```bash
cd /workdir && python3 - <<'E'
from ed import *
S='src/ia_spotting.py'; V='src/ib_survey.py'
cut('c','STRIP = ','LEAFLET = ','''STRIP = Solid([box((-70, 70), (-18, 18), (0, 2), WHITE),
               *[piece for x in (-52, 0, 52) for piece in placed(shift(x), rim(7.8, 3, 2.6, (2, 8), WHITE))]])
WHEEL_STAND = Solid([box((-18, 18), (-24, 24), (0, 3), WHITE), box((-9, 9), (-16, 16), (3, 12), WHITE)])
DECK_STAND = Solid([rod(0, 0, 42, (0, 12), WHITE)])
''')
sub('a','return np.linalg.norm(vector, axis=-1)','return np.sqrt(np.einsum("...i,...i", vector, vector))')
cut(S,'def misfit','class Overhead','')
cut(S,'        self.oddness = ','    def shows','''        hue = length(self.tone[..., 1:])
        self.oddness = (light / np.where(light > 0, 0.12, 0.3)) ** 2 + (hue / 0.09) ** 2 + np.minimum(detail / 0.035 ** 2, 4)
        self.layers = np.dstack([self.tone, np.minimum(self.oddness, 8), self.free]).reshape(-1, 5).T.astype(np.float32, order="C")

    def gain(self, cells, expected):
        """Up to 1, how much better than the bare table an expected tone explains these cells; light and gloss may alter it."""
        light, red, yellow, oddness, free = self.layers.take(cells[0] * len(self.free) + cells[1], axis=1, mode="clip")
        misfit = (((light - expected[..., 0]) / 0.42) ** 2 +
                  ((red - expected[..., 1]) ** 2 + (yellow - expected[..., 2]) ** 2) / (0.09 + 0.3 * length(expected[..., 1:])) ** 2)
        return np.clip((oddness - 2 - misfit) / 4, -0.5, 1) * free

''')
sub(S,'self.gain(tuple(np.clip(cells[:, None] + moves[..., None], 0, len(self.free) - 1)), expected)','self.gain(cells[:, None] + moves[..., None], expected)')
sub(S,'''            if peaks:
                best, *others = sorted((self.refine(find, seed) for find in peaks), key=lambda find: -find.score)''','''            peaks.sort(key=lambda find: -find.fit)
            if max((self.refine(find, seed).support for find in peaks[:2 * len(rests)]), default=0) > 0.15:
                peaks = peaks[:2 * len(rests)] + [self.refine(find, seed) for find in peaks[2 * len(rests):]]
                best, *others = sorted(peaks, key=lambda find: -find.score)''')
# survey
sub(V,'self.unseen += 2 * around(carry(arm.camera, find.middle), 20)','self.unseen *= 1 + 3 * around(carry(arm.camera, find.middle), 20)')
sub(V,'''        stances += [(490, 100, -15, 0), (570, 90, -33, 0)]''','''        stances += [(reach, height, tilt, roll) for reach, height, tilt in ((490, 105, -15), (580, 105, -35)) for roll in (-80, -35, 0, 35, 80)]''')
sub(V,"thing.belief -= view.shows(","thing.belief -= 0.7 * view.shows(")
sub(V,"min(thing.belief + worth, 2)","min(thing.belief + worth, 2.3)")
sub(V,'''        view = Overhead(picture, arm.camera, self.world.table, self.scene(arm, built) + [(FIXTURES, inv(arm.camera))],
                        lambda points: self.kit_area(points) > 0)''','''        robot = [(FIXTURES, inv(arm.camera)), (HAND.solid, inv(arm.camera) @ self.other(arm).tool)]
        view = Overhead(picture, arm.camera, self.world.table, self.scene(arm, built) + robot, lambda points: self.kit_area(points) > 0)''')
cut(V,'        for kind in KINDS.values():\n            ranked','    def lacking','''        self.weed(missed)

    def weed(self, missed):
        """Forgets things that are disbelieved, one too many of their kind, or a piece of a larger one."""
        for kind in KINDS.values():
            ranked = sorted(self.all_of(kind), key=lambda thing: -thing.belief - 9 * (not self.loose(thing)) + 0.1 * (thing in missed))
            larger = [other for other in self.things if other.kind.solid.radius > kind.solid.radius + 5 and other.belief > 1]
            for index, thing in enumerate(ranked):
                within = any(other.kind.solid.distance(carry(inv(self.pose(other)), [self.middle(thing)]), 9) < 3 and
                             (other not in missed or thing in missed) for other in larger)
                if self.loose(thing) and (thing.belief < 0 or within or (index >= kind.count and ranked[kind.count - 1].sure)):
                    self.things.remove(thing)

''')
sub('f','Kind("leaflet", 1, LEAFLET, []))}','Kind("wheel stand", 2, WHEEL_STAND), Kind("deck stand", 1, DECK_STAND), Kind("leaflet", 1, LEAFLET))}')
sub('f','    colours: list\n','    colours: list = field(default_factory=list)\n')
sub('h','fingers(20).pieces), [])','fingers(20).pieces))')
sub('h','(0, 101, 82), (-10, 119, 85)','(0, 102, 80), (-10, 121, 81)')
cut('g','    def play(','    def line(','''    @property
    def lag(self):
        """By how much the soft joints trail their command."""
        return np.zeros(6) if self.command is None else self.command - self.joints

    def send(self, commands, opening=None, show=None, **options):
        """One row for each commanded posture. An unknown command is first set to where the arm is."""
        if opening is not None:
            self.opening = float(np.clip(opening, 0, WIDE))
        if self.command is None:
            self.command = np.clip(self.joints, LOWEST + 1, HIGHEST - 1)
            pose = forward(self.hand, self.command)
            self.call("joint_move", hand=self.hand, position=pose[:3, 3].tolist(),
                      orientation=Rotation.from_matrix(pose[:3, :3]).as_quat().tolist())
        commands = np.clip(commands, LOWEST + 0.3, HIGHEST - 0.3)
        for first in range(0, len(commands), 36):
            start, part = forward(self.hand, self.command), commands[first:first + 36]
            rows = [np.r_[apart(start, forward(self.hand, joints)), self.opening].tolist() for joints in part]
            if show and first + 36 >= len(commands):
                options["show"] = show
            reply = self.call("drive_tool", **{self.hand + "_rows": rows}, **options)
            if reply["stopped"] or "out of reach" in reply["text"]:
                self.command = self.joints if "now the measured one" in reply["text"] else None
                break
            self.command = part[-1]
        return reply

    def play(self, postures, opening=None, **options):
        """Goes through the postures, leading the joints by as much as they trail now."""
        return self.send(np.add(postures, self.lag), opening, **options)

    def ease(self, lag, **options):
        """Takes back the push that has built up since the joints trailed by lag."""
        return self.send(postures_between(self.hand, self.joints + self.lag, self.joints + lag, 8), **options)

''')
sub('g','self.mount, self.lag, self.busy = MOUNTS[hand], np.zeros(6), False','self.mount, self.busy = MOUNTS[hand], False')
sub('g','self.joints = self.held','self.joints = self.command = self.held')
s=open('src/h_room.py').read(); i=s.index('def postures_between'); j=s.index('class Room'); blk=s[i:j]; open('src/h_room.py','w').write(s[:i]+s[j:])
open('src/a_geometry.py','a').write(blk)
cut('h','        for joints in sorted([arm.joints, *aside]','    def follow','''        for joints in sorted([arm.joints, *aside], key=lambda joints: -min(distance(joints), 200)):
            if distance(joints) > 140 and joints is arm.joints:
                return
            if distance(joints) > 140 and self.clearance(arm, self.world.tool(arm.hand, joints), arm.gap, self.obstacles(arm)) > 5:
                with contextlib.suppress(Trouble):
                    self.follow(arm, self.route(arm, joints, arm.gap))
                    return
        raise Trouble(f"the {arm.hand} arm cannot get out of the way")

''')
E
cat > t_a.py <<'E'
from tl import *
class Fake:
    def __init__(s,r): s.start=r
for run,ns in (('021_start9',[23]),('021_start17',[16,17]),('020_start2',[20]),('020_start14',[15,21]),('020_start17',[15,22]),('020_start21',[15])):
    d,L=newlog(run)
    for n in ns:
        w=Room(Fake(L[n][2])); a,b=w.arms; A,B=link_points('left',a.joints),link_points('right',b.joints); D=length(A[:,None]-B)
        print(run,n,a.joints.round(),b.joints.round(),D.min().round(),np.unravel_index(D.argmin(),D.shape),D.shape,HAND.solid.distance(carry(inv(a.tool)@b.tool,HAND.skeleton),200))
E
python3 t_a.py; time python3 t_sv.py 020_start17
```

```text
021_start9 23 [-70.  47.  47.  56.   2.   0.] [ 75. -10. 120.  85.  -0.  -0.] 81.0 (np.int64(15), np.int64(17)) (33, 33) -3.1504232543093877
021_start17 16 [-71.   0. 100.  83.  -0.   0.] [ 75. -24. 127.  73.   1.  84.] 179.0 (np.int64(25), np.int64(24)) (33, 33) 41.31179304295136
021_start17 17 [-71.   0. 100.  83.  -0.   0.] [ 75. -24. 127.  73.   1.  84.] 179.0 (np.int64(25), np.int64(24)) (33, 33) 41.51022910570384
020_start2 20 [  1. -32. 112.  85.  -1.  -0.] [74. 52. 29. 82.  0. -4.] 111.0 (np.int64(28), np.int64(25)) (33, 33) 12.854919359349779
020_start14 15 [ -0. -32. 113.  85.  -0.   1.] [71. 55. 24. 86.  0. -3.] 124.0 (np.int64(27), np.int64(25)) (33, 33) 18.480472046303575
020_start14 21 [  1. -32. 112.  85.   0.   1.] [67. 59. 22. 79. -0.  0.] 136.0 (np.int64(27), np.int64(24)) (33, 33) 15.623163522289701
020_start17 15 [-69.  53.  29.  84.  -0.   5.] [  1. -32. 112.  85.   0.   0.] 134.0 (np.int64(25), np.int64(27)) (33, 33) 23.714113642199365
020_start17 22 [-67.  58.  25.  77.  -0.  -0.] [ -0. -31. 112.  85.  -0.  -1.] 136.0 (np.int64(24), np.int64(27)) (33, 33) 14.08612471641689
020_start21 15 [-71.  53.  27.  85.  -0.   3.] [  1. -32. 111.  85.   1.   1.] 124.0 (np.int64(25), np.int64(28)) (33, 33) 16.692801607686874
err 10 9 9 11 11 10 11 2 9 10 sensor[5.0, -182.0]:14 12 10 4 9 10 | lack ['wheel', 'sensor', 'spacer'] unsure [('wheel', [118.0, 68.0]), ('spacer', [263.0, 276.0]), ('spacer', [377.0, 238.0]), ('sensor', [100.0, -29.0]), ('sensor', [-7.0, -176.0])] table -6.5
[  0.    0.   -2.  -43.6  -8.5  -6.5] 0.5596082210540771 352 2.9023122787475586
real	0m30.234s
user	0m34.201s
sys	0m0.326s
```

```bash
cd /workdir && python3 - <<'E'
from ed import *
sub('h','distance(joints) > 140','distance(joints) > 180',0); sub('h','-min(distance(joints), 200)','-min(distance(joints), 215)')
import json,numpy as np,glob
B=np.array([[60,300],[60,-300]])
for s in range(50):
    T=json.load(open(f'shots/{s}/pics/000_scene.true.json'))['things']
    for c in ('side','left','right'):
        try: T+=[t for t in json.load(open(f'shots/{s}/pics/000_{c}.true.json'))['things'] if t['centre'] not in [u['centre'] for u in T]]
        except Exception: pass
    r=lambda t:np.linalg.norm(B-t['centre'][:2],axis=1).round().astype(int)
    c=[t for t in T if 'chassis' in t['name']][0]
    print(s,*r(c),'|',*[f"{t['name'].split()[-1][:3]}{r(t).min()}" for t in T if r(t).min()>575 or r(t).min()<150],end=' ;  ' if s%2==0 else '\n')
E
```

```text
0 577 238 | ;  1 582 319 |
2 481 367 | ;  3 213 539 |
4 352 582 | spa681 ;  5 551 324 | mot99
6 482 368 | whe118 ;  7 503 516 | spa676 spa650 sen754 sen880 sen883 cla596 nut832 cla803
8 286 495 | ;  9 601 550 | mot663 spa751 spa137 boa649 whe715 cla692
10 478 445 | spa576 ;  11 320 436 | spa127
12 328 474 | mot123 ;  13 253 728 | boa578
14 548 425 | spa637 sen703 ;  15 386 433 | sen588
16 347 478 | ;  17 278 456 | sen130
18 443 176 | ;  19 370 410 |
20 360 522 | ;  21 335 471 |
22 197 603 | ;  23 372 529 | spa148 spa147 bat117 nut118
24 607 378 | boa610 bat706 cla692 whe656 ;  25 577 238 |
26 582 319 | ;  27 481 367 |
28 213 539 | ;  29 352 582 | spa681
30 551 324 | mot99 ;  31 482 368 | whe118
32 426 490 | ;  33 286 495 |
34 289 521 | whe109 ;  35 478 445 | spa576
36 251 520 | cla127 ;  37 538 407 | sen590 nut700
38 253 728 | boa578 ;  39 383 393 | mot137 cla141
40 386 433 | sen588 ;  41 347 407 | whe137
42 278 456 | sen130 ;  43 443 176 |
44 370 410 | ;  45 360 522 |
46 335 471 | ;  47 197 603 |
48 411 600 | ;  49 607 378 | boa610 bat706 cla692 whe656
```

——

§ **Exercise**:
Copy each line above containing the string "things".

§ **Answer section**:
        """Forgets things that are disbelieved, one too many of their kind, or a piece of a larger one."""
            larger = [other for other in self.things if other.kind.solid.radius > kind.solid.radius + 5 and other.belief > 1]
                    self.things.remove(thing)
    T=json.load(open(f'shots/{s}/pics/000_scene.true.json'))['things']
        try: T+=[t for t in json.load(open(f'shots/{s}/pics/000_{c}.true.json'))['things'] if t['centre'] not in [u['centre'] for u in T]]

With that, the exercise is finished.